In campaigning for the bill, Tavares cited a study that found that 60 to 70 percent of women are not offered reconstructive surgery options.

“This bill does not mandate that patients undergo breast cancer surgery,” she said. “It simply educates them about their options.”

Dr. K. Roxanne Grawe, a plastic and reconstructive surgeon, offered proponent testimony for SB 182 and, like Tavares, noted that in 2007, only 29 percent of breast cancer patients were offered reconstruction.

Grawe said such procedures are vital for a woman’s “self confidence, sense of well-being and hopefulness which, in turn, affects healing.”

SB 156 is similar to a proposal being championed by Reps. Bill Patmon, D-Cleveland, and Lynn Wachtmann, R-Napoleon.

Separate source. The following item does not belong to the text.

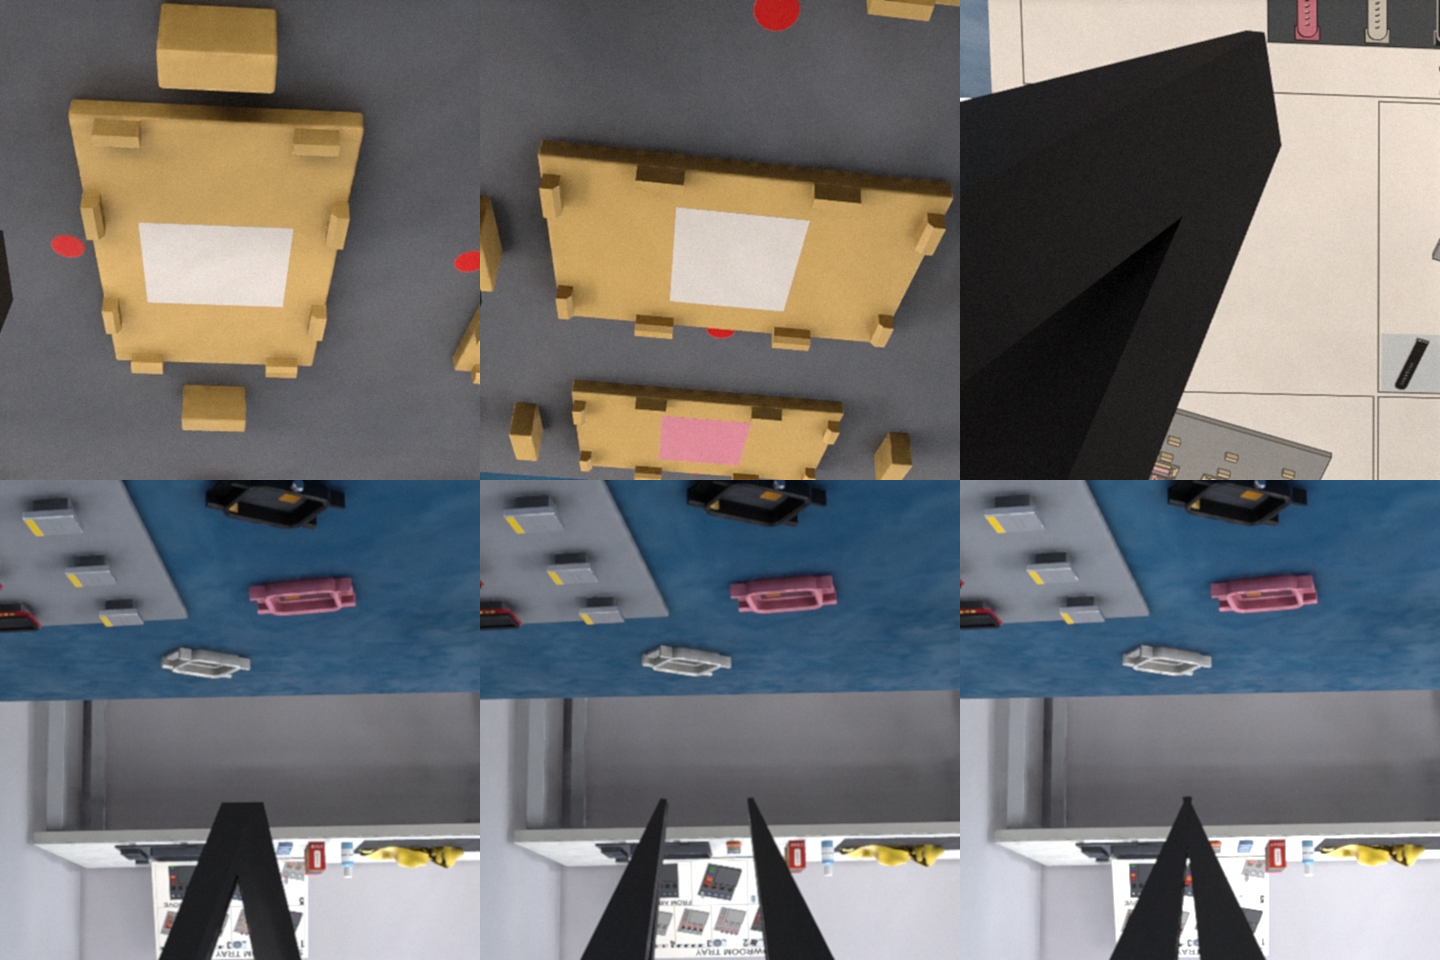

House Bill 147, also known as the Lizzie B. Byrd Act after Patmon’s mother, would require a surgeon performing a mastectomy in a hospital to guide the patient and provide referrals in a manner consistent with standards of the National Accreditation Program for Breast Centers.

“If a surgeon who is to perform a mastectomy considers breast reconstruction appropriate for the patient, the surgeon or designated person shall offer the patient a preoperative referral to a reconstructive or plastic surgeon in accordance with NAPBC standards,” HB 147 states.

The House measure unanimously passed the House in June and had its first Senate committee hearing Wednesday.

Wachtmann has said HB 147 doesn’t “leap too far” in regulating how surgeons carry out their duties but “ensures a woman has the information she needs to make a good, informed choice.”

SB 156 has yet to be scheduled for a committee hearing.